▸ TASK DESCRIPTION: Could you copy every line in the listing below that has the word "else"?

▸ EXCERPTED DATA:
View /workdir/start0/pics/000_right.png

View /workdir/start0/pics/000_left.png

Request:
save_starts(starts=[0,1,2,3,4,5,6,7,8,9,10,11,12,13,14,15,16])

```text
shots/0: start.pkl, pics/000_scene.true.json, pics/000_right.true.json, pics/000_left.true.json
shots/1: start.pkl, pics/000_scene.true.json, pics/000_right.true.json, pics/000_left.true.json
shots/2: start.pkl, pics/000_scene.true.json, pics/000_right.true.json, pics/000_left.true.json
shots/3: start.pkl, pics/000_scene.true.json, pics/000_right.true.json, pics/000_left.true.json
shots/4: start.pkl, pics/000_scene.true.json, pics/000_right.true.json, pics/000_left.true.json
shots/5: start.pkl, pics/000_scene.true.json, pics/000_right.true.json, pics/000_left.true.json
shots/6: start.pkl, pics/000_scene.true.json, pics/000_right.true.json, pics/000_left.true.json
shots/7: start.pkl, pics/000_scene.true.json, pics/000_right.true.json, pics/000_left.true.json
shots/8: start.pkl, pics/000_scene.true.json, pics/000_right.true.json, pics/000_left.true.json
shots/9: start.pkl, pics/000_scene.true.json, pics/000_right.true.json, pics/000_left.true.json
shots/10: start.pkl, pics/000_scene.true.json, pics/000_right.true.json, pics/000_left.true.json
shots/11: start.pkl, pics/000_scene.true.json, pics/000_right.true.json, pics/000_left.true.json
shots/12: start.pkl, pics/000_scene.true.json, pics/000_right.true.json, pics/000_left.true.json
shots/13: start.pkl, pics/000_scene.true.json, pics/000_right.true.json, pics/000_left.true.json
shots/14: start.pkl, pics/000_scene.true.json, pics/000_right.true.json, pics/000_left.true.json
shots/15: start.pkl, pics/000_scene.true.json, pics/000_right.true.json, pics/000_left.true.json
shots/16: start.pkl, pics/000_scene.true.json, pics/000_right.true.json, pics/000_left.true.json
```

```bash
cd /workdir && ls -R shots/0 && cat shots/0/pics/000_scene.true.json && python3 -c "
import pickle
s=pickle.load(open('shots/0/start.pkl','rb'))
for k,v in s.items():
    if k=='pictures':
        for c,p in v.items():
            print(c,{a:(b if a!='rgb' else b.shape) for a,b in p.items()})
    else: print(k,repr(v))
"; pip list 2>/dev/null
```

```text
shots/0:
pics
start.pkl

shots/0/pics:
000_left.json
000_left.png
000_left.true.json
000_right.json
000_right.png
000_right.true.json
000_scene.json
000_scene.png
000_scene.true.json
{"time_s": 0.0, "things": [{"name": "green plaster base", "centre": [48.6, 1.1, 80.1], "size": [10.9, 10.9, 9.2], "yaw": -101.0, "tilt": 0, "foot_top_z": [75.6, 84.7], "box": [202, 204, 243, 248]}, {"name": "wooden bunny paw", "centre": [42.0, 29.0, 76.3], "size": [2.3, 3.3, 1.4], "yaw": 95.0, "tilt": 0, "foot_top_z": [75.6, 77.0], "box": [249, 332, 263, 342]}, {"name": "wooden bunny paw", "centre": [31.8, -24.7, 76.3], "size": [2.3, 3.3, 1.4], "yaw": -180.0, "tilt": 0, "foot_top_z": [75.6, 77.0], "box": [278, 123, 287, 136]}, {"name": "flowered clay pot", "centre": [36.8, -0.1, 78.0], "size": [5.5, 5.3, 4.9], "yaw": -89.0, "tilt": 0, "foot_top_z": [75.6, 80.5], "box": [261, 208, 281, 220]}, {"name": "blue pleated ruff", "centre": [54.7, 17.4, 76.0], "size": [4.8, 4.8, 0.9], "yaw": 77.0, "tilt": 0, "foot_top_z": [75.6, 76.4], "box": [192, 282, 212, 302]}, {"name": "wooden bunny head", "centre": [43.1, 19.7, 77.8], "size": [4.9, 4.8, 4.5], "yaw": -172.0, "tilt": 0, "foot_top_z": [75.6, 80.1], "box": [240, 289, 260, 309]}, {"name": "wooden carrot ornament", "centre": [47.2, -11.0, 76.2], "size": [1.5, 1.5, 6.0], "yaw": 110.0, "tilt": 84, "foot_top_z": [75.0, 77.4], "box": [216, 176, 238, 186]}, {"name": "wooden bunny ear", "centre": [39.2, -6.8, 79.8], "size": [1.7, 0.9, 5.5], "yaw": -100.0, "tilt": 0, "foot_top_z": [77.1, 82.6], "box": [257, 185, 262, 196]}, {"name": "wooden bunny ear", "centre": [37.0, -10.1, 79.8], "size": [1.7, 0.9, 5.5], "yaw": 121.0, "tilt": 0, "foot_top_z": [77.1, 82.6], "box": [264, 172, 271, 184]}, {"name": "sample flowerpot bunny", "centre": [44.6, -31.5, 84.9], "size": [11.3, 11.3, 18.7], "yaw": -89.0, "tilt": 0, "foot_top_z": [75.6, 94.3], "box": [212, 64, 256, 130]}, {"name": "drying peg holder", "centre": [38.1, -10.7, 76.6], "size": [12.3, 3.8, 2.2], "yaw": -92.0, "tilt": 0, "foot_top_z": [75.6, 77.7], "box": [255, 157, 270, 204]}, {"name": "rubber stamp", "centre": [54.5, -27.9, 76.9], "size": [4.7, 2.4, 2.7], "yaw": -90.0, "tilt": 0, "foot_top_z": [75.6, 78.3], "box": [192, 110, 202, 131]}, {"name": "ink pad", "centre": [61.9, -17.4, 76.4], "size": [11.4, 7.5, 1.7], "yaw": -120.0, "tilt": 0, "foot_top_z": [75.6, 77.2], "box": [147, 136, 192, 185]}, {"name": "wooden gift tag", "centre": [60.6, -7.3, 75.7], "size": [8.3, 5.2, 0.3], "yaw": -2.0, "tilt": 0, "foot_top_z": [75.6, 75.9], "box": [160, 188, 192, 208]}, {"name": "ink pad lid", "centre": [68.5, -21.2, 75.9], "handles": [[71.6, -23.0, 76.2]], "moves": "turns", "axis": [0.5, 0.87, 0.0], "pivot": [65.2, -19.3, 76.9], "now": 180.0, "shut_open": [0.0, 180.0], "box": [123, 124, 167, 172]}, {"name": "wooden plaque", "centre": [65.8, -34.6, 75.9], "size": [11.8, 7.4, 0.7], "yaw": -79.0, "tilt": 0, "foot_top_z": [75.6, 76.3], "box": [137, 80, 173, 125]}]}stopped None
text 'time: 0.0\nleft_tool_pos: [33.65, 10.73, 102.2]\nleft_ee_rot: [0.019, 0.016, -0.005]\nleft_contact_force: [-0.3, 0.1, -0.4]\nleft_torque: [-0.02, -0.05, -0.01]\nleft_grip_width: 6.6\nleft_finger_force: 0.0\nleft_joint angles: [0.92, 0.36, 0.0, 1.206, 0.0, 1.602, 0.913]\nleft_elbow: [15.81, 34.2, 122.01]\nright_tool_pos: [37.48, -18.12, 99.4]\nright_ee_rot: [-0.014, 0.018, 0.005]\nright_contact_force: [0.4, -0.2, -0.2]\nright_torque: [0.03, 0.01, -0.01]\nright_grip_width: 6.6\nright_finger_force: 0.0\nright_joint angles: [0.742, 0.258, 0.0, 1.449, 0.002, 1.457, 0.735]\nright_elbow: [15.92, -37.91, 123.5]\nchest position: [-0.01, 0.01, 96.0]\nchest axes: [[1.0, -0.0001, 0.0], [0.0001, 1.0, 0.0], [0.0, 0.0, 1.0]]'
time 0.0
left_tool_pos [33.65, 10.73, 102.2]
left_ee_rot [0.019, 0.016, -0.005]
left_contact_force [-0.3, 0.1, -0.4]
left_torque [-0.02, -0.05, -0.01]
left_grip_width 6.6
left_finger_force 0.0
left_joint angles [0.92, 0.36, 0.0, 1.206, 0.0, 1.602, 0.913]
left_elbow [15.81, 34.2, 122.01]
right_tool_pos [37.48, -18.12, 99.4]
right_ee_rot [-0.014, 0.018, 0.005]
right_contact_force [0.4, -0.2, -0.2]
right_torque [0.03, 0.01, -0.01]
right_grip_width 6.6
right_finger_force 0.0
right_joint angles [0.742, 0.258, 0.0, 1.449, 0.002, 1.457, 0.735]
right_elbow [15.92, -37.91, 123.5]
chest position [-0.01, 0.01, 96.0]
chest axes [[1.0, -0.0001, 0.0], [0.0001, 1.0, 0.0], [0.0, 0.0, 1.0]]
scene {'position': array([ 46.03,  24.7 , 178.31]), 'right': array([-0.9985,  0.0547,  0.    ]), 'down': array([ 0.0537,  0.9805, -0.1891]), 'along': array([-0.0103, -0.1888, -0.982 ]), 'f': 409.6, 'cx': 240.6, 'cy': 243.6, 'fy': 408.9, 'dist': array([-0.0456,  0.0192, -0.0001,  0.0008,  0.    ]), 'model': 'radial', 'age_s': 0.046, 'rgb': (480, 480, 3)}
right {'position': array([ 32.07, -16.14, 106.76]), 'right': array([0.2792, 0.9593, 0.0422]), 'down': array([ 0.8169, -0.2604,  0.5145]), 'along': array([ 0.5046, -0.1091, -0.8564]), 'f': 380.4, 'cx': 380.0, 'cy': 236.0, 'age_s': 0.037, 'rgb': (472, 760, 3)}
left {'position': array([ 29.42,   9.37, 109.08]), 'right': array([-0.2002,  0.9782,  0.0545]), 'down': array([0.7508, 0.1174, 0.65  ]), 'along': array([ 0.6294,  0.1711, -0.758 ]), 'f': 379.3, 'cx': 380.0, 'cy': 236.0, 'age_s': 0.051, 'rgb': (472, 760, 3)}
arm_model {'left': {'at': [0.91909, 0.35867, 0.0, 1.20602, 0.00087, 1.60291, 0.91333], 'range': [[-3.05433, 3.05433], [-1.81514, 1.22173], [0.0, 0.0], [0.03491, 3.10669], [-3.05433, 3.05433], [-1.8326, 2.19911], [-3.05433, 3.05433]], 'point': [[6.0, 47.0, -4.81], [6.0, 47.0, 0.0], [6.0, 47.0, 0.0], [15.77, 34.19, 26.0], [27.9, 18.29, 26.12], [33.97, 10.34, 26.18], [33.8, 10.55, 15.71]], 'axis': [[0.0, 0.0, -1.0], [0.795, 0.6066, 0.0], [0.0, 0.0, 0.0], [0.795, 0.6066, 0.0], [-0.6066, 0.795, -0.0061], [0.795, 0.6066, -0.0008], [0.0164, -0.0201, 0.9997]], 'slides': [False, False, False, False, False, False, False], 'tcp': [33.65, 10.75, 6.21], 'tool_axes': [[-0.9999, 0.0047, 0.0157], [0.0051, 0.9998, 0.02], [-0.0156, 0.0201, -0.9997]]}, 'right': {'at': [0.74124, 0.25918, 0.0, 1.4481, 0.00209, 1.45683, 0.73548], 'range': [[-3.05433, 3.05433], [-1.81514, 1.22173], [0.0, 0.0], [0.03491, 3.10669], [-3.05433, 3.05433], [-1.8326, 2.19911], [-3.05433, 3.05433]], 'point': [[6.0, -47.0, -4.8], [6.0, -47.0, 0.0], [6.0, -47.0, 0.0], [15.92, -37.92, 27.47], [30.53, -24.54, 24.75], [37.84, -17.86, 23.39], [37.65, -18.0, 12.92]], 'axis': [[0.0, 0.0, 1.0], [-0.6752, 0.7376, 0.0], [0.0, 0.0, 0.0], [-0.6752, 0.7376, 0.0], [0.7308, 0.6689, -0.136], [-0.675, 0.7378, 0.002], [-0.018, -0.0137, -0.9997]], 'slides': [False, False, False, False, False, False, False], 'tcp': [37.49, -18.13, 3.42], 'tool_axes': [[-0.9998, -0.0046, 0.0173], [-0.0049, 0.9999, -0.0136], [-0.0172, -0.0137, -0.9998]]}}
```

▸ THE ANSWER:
            print(c,{a:(b if a!='rgb' else b.shape) for a,b in p.items()})
    else: print(k,repr(v))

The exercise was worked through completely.